Life and the world is where there are the haves and the have-nots.

Life and the world is where people are judged and segregated by all sorts of things – mostly totally arbitrary.

Life and the world is where a few at the top have most of the power and the vast majority have to suffer in silence under their rule.

Life and the world is where happiness or misery, prosperity or poverty, life or death are often no more than accidents of birth or chance.

Life and the world is where the Law is about the Law and not justice, where might is right and violence is used as the norm, where people manipulate each other, where people live in fear, where people live in the darkness or semi-darkness…

The Kingdom of God, on the other hand, is where people are equal/free:

Equally loved, equally respected and cherished; have an equal say, an equal share.  Where people are not judged by their colour or creed, by their wealth or status, by their titles, honours or power but for who they are.

The Kingdom of God is where ‘every tear shall be wiped away’, where people will be whole and free and where there will be ‘no more death or crying.’

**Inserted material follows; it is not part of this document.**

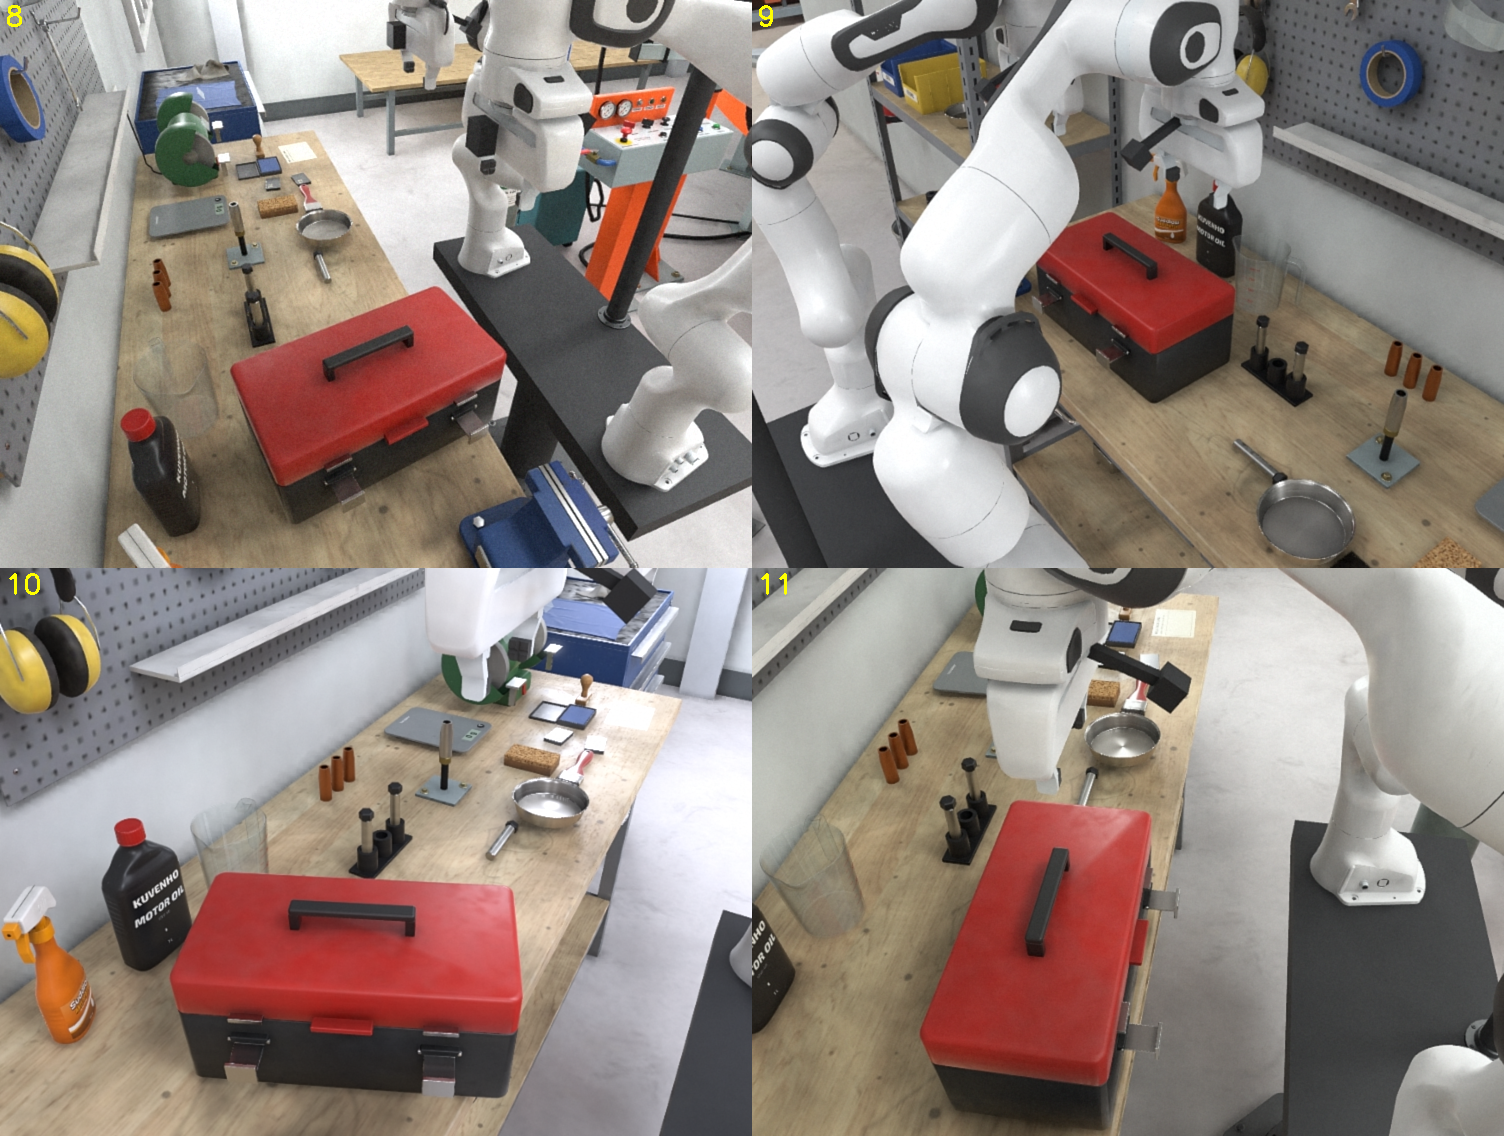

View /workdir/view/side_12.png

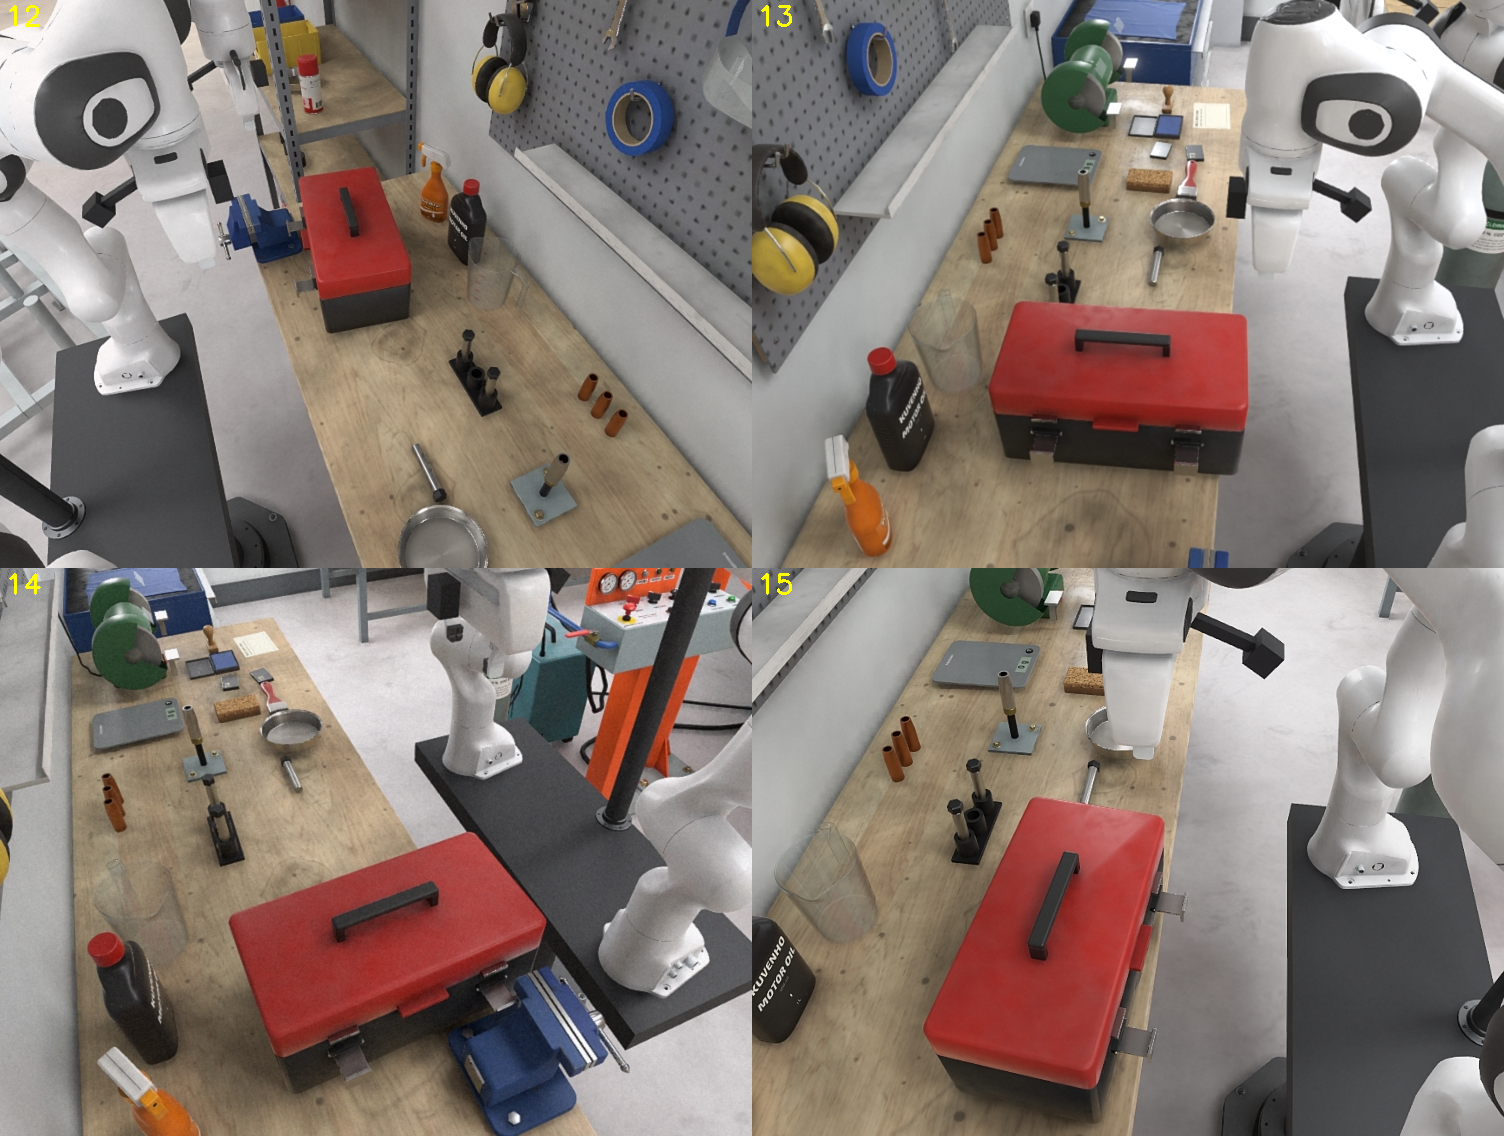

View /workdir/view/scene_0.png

Jesus came to speak and live this message, this reality.

And so, I believe that Jesus died, and died the death that he did, because people couldn’t or wouldn’t hear this.

(Or at least the people with power and influence didn’t want to hear this).

And they didn’t want to hear this because they knew what Jesus was saying.

They didn’t want to hear because they had too much to loose.

They didn’t want to hear because the Kingdom of God was/is subversive, radical, revolutionary: ‘the first will be last and the last first!’  This is not what those in power, the haves, those who have made their way ‘up the greasy pole’ want to hear!

And so they dealt with it.  They dealt with him [Jesus] in the only way they knew how – they tried to destroy him.

And so Jesus died as he did because in the end he had 3 choices:

He could run away.

He could compromise.

Or he could carry on and suffer the consequences, whatever they may be.

And that’s what he did, right up to the very end.

Why did Jesus die the way he did?

Because some wanted him to

And because (given what he had come to do and say) he had to

And so we thank Jesus for having the courage of his convictions so that we have the chance to hear and experience the message, the reality that he came to show us – that the Kingdom of God is at hand – here and now – and for all eternity!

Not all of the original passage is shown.